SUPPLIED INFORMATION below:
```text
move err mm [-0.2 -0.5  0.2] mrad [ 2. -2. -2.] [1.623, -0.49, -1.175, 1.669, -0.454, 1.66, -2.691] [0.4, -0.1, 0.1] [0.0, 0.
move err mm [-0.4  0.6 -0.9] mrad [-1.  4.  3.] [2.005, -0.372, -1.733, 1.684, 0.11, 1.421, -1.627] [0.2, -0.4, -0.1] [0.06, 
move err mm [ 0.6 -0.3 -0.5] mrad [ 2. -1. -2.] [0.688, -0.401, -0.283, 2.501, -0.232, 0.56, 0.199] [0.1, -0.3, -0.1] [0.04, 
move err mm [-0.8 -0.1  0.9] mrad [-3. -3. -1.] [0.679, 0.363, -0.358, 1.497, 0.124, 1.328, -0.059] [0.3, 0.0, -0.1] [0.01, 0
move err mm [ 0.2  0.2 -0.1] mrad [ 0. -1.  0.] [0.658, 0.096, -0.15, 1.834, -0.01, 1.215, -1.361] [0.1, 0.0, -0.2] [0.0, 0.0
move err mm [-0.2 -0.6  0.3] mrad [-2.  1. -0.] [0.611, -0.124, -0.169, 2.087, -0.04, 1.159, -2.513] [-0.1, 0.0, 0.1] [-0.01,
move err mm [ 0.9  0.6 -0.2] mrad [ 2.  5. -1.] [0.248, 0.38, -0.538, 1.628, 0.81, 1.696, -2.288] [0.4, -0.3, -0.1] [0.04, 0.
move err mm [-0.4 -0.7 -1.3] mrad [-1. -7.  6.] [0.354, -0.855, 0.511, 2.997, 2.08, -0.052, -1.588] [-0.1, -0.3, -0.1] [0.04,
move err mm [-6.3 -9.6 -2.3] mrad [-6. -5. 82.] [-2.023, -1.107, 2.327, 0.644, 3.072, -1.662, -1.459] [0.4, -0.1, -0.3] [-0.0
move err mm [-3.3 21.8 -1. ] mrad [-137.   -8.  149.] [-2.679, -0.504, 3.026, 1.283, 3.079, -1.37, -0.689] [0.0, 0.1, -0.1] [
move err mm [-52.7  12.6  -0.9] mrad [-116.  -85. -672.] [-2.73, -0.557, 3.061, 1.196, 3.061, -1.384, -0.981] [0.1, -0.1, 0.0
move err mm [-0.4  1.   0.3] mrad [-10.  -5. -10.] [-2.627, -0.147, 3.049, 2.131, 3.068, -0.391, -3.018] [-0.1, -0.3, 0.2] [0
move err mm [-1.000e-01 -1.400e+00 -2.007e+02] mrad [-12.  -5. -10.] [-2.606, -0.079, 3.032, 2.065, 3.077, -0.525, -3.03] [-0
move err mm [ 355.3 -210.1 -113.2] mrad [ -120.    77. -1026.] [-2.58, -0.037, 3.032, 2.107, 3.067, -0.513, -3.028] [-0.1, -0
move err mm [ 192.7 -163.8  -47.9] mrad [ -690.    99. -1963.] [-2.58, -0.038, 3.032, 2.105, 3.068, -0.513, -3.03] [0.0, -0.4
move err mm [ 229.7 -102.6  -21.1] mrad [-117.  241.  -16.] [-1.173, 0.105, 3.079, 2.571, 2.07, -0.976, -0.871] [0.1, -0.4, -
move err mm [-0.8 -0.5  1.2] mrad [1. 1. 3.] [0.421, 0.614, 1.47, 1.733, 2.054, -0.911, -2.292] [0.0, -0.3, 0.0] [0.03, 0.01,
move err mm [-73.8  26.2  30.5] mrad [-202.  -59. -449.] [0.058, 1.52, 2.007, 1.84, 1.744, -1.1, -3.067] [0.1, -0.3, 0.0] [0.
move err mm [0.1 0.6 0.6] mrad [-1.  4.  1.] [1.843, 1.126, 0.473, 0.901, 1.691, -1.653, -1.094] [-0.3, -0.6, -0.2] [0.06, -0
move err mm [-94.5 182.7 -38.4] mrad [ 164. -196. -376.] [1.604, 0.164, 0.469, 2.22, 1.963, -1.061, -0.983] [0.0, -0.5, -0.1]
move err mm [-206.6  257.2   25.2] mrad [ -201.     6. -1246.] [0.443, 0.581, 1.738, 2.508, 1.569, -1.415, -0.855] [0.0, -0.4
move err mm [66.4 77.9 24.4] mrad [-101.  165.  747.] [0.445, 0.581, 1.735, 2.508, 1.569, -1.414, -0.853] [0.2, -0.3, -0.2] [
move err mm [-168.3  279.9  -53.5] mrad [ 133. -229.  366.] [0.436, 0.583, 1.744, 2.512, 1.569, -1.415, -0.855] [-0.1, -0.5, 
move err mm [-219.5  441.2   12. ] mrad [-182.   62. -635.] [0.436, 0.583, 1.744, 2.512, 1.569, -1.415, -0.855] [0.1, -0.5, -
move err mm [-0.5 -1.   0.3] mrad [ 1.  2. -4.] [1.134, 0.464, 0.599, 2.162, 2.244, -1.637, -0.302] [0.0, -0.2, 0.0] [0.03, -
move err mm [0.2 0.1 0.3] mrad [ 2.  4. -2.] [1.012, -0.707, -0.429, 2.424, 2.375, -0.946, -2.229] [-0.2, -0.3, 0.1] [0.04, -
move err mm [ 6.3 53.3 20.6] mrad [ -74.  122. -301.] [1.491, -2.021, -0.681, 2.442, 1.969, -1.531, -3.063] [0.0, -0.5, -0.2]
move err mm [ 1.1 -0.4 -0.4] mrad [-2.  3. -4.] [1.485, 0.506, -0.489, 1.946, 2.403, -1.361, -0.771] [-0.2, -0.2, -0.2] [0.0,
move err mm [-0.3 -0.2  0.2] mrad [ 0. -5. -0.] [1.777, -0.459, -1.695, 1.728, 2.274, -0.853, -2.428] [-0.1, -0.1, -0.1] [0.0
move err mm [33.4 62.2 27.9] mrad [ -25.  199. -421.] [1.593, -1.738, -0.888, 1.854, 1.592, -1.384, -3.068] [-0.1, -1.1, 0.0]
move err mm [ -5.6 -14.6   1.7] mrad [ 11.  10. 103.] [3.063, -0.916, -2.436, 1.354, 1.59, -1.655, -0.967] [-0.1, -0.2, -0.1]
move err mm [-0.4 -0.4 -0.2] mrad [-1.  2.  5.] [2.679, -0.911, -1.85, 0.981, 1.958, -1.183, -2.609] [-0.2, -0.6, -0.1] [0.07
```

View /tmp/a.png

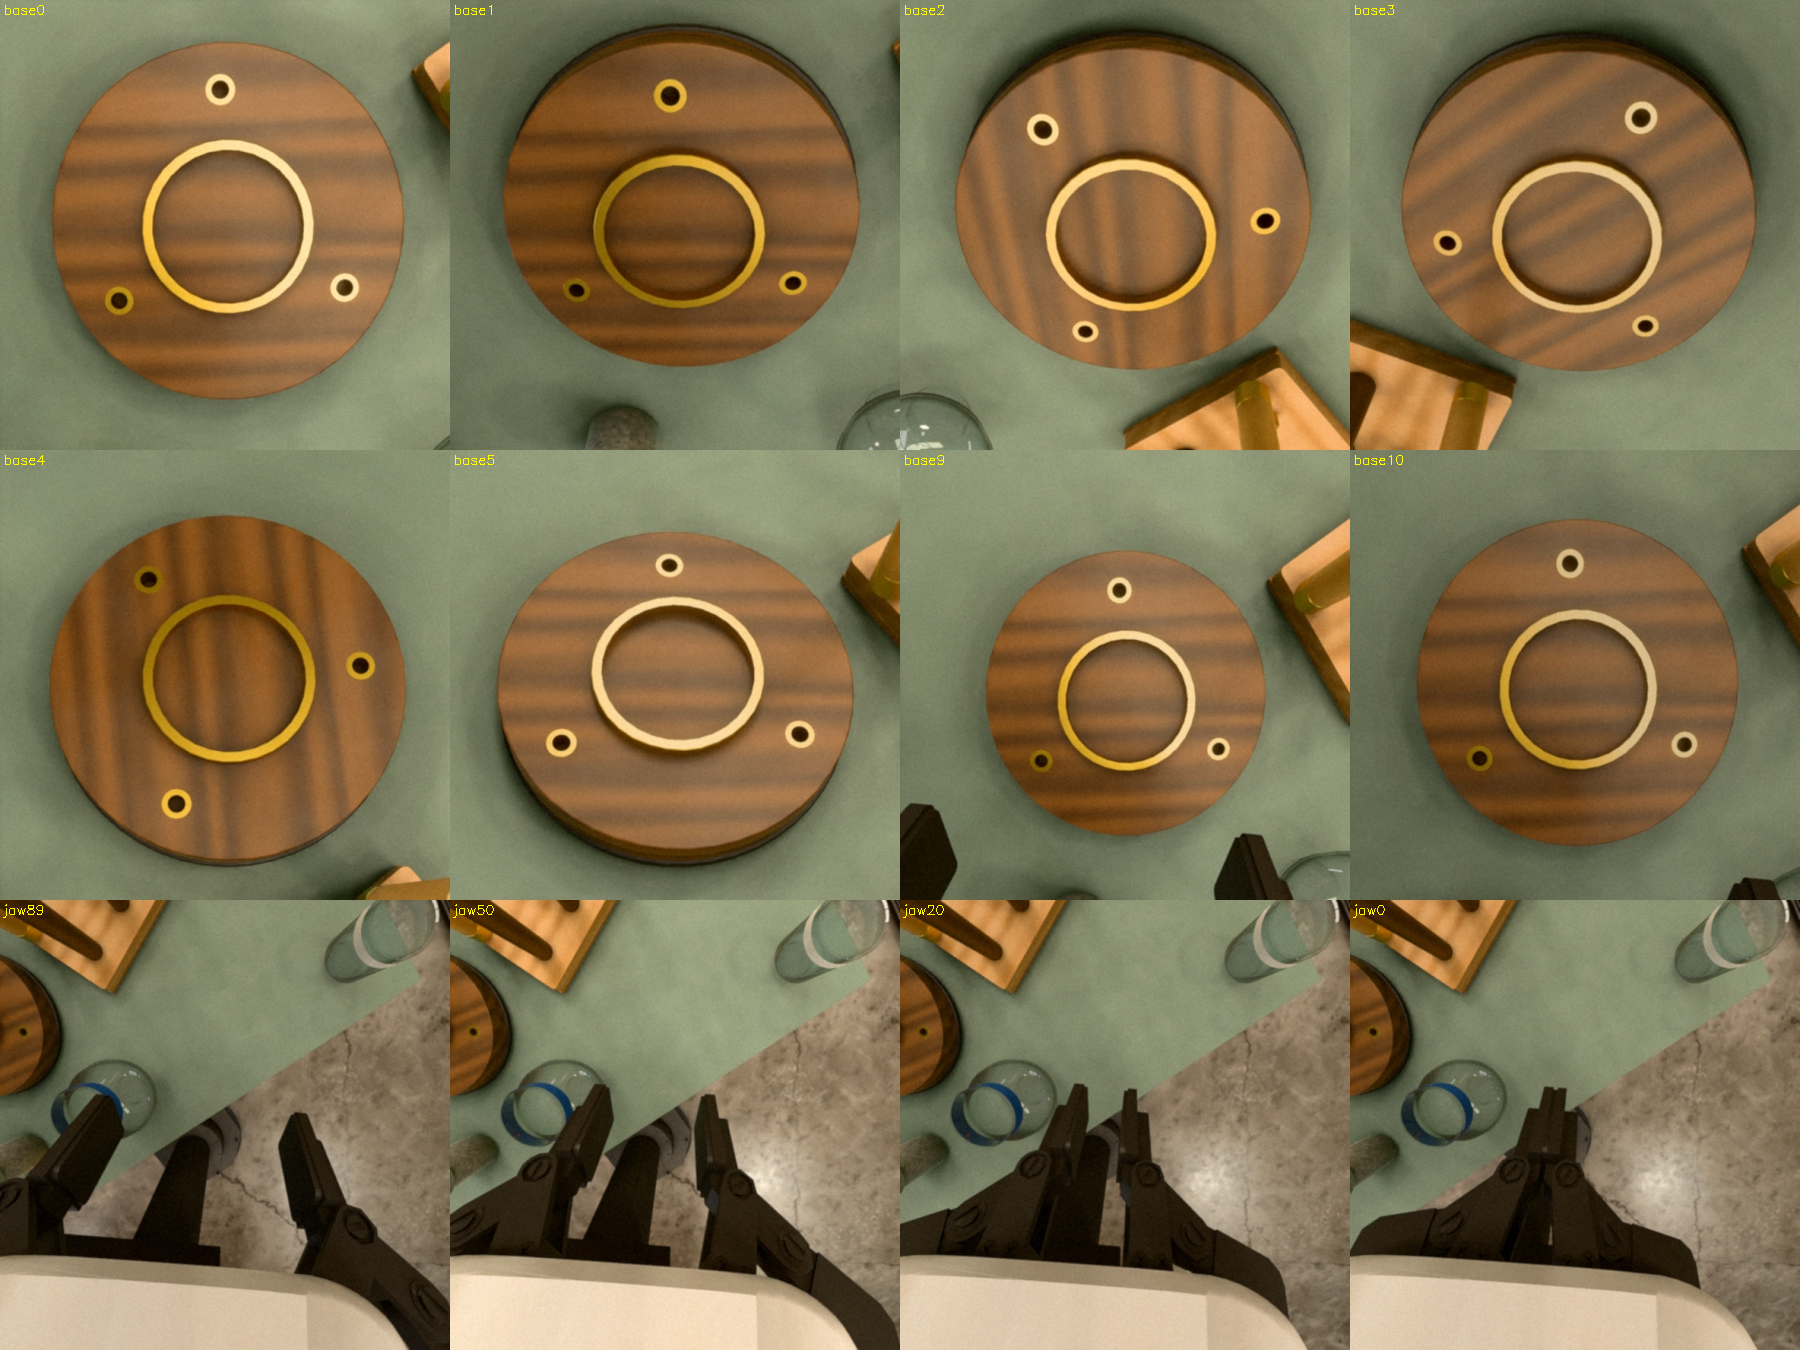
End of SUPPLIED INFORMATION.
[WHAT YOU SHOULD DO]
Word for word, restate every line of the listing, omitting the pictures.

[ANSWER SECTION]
```text
move err mm [-0.2 -0.5  0.2] mrad [ 2. -2. -2.] [1.623, -0.49, -1.175, 1.669, -0.454, 1.66, -2.691] [0.4, -0.1, 0.1] [0.0, 0.
move err mm [-0.4  0.6 -0.9] mrad [-1.  4.  3.] [2.005, -0.372, -1.733, 1.684, 0.11, 1.421, -1.627] [0.2, -0.4, -0.1] [0.06, 
move err mm [ 0.6 -0.3 -0.5] mrad [ 2. -1. -2.] [0.688, -0.401, -0.283, 2.501, -0.232, 0.56, 0.199] [0.1, -0.3, -0.1] [0.04, 
move err mm [-0.8 -0.1  0.9] mrad [-3. -3. -1.] [0.679, 0.363, -0.358, 1.497, 0.124, 1.328, -0.059] [0.3, 0.0, -0.1] [0.01, 0
move err mm [ 0.2  0.2 -0.1] mrad [ 0. -1.  0.] [0.658, 0.096, -0.15, 1.834, -0.01, 1.215, -1.361] [0.1, 0.0, -0.2] [0.0, 0.0
move err mm [-0.2 -0.6  0.3] mrad [-2.  1. -0.] [0.611, -0.124, -0.169, 2.087, -0.04, 1.159, -2.513] [-0.1, 0.0, 0.1] [-0.01,
move err mm [ 0.9  0.6 -0.2] mrad [ 2.  5. -1.] [0.248, 0.38, -0.538, 1.628, 0.81, 1.696, -2.288] [0.4, -0.3, -0.1] [0.04, 0.
move err mm [-0.4 -0.7 -1.3] mrad [-1. -7.  6.] [0.354, -0.855, 0.511, 2.997, 2.08, -0.052, -1.588] [-0.1, -0.3, -0.1] [0.04,
move err mm [-6.3 -9.6 -2.3] mrad [-6. -5. 82.] [-2.023, -1.107, 2.327, 0.644, 3.072, -1.662, -1.459] [0.4, -0.1, -0.3] [-0.0
move err mm [-3.3 21.8 -1. ] mrad [-137.   -8.  149.] [-2.679, -0.504, 3.026, 1.283, 3.079, -1.37, -0.689] [0.0, 0.1, -0.1] [
move err mm [-52.7  12.6  -0.9] mrad [-116.  -85. -672.] [-2.73, -0.557, 3.061, 1.196, 3.061, -1.384, -0.981] [0.1, -0.1, 0.0
move err mm [-0.4  1.   0.3] mrad [-10.  -5. -10.] [-2.627, -0.147, 3.049, 2.131, 3.068, -0.391, -3.018] [-0.1, -0.3, 0.2] [0
move err mm [-1.000e-01 -1.400e+00 -2.007e+02] mrad [-12.  -5. -10.] [-2.606, -0.079, 3.032, 2.065, 3.077, -0.525, -3.03] [-0
move err mm [ 355.3 -210.1 -113.2] mrad [ -120.    77. -1026.] [-2.58, -0.037, 3.032, 2.107, 3.067, -0.513, -3.028] [-0.1, -0
move err mm [ 192.7 -163.8  -47.9] mrad [ -690.    99. -1963.] [-2.58, -0.038, 3.032, 2.105, 3.068, -0.513, -3.03] [0.0, -0.4
move err mm [ 229.7 -102.6  -21.1] mrad [-117.  241.  -16.] [-1.173, 0.105, 3.079, 2.571, 2.07, -0.976, -0.871] [0.1, -0.4, -
move err mm [-0.8 -0.5  1.2] mrad [1. 1. 3.] [0.421, 0.614, 1.47, 1.733, 2.054, -0.911, -2.292] [0.0, -0.3, 0.0] [0.03, 0.01,
move err mm [-73.8  26.2  30.5] mrad [-202.  -59. -449.] [0.058, 1.52, 2.007, 1.84, 1.744, -1.1, -3.067] [0.1, -0.3, 0.0] [0.
move err mm [0.1 0.6 0.6] mrad [-1.  4.  1.] [1.843, 1.126, 0.473, 0.901, 1.691, -1.653, -1.094] [-0.3, -0.6, -0.2] [0.06, -0
move err mm [-94.5 182.7 -38.4] mrad [ 164. -196. -376.] [1.604, 0.164, 0.469, 2.22, 1.963, -1.061, -0.983] [0.0, -0.5, -0.1]
move err mm [-206.6  257.2   25.2] mrad [ -201.     6. -1246.] [0.443, 0.581, 1.738, 2.508, 1.569, -1.415, -0.855] [0.0, -0.4
move err mm [66.4 77.9 24.4] mrad [-101.  165.  747.] [0.445, 0.581, 1.735, 2.508, 1.569, -1.414, -0.853] [0.2, -0.3, -0.2] [
move err mm [-168.3  279.9  -53.5] mrad [ 133. -229.  366.] [0.436, 0.583, 1.744, 2.512, 1.569, -1.415, -0.855] [-0.1, -0.5, 
move err mm [-219.5  441.2   12. ] mrad [-182.   62. -635.] [0.436, 0.583, 1.744, 2.512, 1.569, -1.415, -0.855] [0.1, -0.5, -
move err mm [-0.5 -1.   0.3] mrad [ 1.  2. -4.] [1.134, 0.464, 0.599, 2.162, 2.244, -1.637, -0.302] [0.0, -0.2, 0.0] [0.03, -
move err mm [0.2 0.1 0.3] mrad [ 2.  4. -2.] [1.012, -0.707, -0.429, 2.424, 2.375, -0.946, -2.229] [-0.2, -0.3, 0.1] [0.04, -
move err mm [ 6.3 53.3 20.6] mrad [ -74.  122. -301.] [1.491, -2.021, -0.681, 2.442, 1.969, -1.531, -3.063] [0.0, -0.5, -0.2]
move err mm [ 1.1 -0.4 -0.4] mrad [-2.  3. -4.] [1.485, 0.506, -0.489, 1.946, 2.403, -1.361, -0.771] [-0.2, -0.2, -0.2] [0.0,
move err mm [-0.3 -0.2  0.2] mrad [ 0. -5. -0.] [1.777, -0.459, -1.695, 1.728, 2.274, -0.853, -2.428] [-0.1, -0.1, -0.1] [0.0
move err mm [33.4 62.2 27.9] mrad [ -25.  199. -421.] [1.593, -1.738, -0.888, 1.854, 1.592, -1.384, -3.068] [-0.1, -1.1, 0.0]
move err mm [ -5.6 -14.6   1.7] mrad [ 11.  10. 103.] [3.063, -0.916, -2.436, 1.354, 1.59, -1.655, -0.967] [-0.1, -0.2, -0.1]
move err mm [-0.4 -0.4 -0.2] mrad [-1.  2.  5.] [2.679, -0.911, -1.85, 0.981, 1.958, -1.183, -2.609] [-0.2, -0.6, -0.1] [0.07
```

View /tmp/a.png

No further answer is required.